- Born: December 24, 1931 Vienna, Austria
- Died: May 28, 2022 (aged 90) Manhattan, New York, U.S.
- Occupation: Author

= Walter Abish =

Austrian-American author (1931–2022)

Walter Abish (December 24, 1931 – May 28, 2022) was an Austrian-born American author of experimental novels and short stories. He was conferred the PEN/Faulkner Award for Fiction in 1981 and was awarded a MacArthur Fellowship six years later.

==Early life==
Abish was born in Vienna on December 24, 1931. His family was Jewish. His father, Adolph, worked as a perfumer; his mother was Friedl (Rubin).

When he was seven, he fled with his family from the Nazis, traveling first to Italy and Nice. They settled in Shanghai in 1940, a city with numerous European Jewish refugees, where they lived until 1949.

In 1949, the family relocated to Israel, where Abish served in the army and developed an interest in writing. He settled in the United States in 1957 and became an American citizen three years later.

==Career==
Abish published his first novel, Alphabetical Africa, in 1974. The book, whose first and last chapters employ only words starting with the letter "A", was characterized by Richard Howard in The New York Times Book Review as "something more than a stunt, though a stunt it is."

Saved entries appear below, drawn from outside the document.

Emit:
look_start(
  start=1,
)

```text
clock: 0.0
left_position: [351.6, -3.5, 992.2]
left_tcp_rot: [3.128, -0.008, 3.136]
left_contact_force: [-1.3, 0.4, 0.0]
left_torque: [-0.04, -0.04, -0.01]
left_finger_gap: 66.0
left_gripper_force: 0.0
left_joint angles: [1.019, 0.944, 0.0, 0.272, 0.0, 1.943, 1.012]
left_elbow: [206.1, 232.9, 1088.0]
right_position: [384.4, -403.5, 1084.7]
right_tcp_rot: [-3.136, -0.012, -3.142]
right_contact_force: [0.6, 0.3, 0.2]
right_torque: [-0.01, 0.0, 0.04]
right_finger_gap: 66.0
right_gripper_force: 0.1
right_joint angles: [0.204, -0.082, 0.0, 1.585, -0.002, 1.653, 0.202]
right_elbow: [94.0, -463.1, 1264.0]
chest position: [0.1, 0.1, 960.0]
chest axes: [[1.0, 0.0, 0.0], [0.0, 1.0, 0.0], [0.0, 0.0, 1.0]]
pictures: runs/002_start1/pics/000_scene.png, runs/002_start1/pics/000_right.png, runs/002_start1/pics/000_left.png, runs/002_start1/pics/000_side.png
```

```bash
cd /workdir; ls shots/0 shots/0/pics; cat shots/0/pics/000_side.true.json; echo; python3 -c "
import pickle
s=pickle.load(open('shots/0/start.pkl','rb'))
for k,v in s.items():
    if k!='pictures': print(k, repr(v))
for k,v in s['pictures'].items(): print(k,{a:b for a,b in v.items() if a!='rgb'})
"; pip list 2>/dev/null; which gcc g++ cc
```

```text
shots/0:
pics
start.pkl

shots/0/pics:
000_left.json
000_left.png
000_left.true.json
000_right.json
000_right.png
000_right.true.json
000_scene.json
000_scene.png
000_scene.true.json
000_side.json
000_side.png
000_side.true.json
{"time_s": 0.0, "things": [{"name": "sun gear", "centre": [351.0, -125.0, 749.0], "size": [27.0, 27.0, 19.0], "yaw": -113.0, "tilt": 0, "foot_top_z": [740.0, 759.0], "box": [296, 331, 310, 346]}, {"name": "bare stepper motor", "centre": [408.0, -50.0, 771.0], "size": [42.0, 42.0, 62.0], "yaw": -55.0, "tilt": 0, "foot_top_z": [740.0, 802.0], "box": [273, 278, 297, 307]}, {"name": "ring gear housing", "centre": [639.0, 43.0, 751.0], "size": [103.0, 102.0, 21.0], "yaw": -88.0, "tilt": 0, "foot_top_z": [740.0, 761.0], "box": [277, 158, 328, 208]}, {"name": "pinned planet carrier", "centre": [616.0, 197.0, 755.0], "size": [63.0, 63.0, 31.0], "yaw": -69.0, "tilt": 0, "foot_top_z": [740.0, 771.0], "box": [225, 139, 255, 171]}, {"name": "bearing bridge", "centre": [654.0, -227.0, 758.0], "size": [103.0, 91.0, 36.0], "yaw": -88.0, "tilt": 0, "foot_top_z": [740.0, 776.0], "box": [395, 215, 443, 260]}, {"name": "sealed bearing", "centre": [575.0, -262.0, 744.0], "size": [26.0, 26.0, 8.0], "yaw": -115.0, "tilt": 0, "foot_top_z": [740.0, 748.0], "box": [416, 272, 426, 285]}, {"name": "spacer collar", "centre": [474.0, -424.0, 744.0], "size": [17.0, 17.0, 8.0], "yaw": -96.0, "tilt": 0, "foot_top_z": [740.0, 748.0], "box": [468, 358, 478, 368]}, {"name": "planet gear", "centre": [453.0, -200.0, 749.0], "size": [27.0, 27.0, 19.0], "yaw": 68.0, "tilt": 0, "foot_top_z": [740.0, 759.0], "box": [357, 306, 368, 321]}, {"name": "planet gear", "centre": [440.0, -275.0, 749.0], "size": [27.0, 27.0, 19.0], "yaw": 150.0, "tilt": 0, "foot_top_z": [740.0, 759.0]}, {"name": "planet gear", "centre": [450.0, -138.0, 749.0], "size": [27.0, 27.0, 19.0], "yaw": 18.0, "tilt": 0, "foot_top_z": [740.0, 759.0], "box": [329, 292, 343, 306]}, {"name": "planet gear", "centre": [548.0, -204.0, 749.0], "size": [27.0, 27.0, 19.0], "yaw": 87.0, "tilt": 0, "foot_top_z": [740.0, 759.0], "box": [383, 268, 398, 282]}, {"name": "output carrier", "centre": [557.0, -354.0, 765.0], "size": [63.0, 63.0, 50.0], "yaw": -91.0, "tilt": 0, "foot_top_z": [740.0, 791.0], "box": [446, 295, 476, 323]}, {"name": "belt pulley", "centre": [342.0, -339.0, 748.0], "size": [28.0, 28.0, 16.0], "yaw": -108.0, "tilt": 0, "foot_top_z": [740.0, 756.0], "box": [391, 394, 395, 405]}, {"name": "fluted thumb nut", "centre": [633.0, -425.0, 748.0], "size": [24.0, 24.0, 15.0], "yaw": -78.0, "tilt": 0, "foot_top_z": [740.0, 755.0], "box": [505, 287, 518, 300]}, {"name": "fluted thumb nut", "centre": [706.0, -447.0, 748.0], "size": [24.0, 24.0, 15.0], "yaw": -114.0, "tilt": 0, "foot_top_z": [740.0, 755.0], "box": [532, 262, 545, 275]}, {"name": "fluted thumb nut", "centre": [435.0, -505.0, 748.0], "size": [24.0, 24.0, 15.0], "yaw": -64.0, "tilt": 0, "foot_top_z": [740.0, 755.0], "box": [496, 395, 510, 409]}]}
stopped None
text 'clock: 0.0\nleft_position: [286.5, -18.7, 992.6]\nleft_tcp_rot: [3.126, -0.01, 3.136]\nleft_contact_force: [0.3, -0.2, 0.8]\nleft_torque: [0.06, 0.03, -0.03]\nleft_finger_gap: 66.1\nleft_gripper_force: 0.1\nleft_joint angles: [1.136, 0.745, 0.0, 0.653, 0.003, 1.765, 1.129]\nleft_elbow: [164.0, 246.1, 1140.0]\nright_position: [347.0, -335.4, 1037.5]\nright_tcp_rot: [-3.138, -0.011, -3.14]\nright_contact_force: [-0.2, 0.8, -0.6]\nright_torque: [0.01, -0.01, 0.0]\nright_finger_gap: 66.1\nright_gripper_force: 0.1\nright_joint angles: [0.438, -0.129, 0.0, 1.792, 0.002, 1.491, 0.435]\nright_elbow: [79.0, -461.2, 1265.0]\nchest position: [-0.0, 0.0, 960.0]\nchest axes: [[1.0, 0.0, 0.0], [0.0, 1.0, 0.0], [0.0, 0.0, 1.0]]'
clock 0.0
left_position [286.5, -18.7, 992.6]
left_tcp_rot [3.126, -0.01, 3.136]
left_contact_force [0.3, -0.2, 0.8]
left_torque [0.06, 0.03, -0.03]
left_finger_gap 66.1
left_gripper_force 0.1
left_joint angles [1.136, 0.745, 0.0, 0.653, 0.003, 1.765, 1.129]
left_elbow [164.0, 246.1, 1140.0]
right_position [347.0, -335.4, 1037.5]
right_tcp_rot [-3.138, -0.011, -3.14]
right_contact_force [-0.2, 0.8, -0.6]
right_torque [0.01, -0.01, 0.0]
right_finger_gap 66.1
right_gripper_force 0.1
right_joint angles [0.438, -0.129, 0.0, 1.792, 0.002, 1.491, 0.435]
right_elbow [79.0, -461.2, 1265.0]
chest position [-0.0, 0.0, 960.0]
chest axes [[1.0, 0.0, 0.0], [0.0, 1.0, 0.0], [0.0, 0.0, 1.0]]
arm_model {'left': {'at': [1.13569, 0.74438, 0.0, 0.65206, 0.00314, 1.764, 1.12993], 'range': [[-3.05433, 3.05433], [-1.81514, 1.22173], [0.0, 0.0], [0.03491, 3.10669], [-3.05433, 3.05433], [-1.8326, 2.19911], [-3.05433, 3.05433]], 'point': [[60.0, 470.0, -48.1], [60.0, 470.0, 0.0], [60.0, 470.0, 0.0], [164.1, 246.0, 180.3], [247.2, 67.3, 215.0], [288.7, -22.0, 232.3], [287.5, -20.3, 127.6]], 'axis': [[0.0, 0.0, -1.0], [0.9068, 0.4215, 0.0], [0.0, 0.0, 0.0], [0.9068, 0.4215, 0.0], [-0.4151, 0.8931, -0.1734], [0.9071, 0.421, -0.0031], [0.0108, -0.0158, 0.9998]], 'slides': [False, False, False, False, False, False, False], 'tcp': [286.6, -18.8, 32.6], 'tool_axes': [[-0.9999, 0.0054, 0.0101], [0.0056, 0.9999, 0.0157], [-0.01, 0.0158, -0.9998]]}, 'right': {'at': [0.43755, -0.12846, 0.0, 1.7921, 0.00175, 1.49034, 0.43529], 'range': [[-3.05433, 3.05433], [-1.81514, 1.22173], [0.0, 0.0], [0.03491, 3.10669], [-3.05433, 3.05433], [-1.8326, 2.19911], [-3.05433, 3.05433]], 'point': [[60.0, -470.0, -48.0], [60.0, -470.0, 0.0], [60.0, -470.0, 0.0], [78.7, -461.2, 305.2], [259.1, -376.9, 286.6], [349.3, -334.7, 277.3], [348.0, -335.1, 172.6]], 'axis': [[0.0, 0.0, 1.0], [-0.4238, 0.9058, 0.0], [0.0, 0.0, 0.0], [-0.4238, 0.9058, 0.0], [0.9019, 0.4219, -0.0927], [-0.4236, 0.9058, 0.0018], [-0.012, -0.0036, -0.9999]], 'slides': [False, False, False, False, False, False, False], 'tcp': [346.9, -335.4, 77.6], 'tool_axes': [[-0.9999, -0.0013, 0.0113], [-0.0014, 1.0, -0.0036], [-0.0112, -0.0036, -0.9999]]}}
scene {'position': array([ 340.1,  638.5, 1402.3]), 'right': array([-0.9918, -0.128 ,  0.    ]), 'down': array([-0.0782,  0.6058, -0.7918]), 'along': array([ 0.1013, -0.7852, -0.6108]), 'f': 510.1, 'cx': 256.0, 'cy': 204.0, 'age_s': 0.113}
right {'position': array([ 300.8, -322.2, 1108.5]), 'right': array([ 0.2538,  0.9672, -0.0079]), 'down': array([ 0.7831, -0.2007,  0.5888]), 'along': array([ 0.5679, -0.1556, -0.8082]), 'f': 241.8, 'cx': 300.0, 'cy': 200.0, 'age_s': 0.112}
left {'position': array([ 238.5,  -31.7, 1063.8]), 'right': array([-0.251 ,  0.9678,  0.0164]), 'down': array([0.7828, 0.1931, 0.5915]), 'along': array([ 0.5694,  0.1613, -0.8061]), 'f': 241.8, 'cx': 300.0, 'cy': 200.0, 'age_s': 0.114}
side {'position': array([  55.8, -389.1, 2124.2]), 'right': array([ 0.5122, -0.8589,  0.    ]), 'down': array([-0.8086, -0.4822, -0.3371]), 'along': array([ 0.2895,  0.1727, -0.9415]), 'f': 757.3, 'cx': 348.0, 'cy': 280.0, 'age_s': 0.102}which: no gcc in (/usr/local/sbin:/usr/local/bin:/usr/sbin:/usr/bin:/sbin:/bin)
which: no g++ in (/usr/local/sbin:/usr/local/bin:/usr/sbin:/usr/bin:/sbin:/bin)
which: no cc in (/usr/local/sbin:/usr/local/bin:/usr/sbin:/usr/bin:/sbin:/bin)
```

This was followed by his first collection of stories, Minds Meet, a year later, with one story envisaging Marcel Proust in Albuquerque. His second collection, In the Future Perfect, was released in 1977 and juxtaposed words in unusual patterns to form alphanumeric games. Writing in The Tennessean, Alfred Sims noted that, as in Abish's previous work, "Here again the old war horses of plot and narrative line are sacrificed in favor of reflections on the nature and use of language."

Abish was conferred a literature fellowship by the National Endowment for the Arts in 1979.

He published a second novel, How German Is It, the following year. Recognized as his most celebrated work, it garnered him the PEN/Faulkner Award for Fiction in 1981. Of Abish's prose, the PEN/Faulkner judges (William H. Gass, Tim O'Brien, Elizabeth Hardwick) said: "It helps keep the American novel alive in its time. The prose of this novel is as cold as snow in a storm and as driven."

He also received a Guggenheim Fellowship (1981) and a MacArthur Fellowship (1987). He served on the contributing editorial board of the literary journal Conjunctions.

Abish's third collection, 99: the New Meaning, was released in 1990 as a "limited edition of five collagist stories".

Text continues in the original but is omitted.